Step 3: Prepare Your Local Environment
Ensure you have Python installed on your local machine along with the Google Cloud SDK, which provides the `gcloud` command-line tool. Additionally, install the `google-cloud-bigquery` library using pip:
```bash
pip install google-cloud-bigquery
```
Step 4: Extract Data from xkcd
Write a Python script that fetches data from the xkcd API. You can use the `requests` library to make HTTP requests. Loop through a range of comic numbers to fetch multiple comics, or start from the latest and work backward:
```python
import requests
def fetch_xkcd_data(comic_number):
url = f"https://xkcd.com/{comic_number}/info.0.json"
response = requests.get(url)
if response.status_code == 200:
return response.json()
else:
return None
# Example to fetch data for comic number 1
comic_data = fetch_xkcd_data(1)
```
Step 5: Transform Data for BigQuery
Convert the fetched JSON data into a format suitable for BigQuery. Flatten the JSON structure if necessary and create a list of dictionaries where each dictionary corresponds to one row of data:
```python
def transform_data(comic_data):
# Example transformation
return {
"comic_number": comic_data.get("num"),
"title": comic_data.get("title"),
"img_url": comic_data.get("img"),
"alt_text": comic_data.get("alt"),
"year": int(comic_data.get("year")),
"month": int(comic_data.get("month"))
}
transformed_data = transform_data(comic_data)
```
Step 6: Load Data into BigQuery
Use the BigQuery Python client library to load data into BigQuery. First, create a dataset and a table if they don’t exist.
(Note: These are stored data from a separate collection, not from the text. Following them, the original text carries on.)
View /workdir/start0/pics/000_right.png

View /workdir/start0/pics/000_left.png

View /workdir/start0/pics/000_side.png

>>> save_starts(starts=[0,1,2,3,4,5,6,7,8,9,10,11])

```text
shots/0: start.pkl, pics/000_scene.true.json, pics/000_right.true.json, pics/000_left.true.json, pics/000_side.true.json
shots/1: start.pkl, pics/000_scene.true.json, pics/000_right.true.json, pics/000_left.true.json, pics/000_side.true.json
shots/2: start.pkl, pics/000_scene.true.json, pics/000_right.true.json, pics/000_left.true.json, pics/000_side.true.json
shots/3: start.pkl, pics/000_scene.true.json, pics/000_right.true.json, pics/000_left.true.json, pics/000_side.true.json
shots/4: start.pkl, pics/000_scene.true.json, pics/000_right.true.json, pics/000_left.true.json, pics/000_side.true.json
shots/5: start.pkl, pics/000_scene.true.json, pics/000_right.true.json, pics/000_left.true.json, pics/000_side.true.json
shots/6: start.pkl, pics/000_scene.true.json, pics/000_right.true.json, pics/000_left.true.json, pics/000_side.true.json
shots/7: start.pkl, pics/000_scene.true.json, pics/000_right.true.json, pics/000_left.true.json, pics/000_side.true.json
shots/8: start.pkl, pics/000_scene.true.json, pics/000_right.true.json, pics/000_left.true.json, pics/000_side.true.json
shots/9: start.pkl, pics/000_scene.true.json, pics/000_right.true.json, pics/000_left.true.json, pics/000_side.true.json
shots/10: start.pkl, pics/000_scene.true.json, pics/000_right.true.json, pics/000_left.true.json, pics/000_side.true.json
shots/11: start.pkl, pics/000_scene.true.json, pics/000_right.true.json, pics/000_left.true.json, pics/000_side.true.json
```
Then, insert the transformed data into the table:
```python
from google.cloud import bigquery
client = bigquery.Client()
dataset_id = 'your_dataset'
table_id = 'your_table'
dataset_ref = client.dataset(dataset_id)
table_ref = dataset_ref.table(table_id)
# Create dataset and table if not exists
client.create_dataset(dataset_ref, exists_ok=True)
schema = [
bigquery.SchemaField("comic_number", "INTEGER"),
bigquery.SchemaField("title", "STRING"),
bigquery.SchemaField("img_url", "STRING"),
bigquery.SchemaField("alt_text", "STRING"),
bigquery.SchemaField("year", "INTEGER"),
bigquery.SchemaField("month", "INTEGER")
]
table = bigquery.Table(table_ref, schema=schema)
client.create_table(table, exists_ok=True)
# Insert data
errors = client.insert_rows_json(table, [transformed_data])
if errors:
print(f"Encountered errors while inserting rows: {errors}")
```
Step 7: Verify Data in BigQuery
Finally, verify that the data was successfully loaded into BigQuery. Use the BigQuery console or the `bq` command-line tool to query your table and ensure the data appears as expected:
```bash
bq query --nouse_legacy_sql 'SELECT * FROM `your_project.your_dataset.your_table` LIMIT 10'
```
By following these steps, you should be able to extract data from xkcd, transform it, and load it into BigQuery without using any third-party connectors or integrations.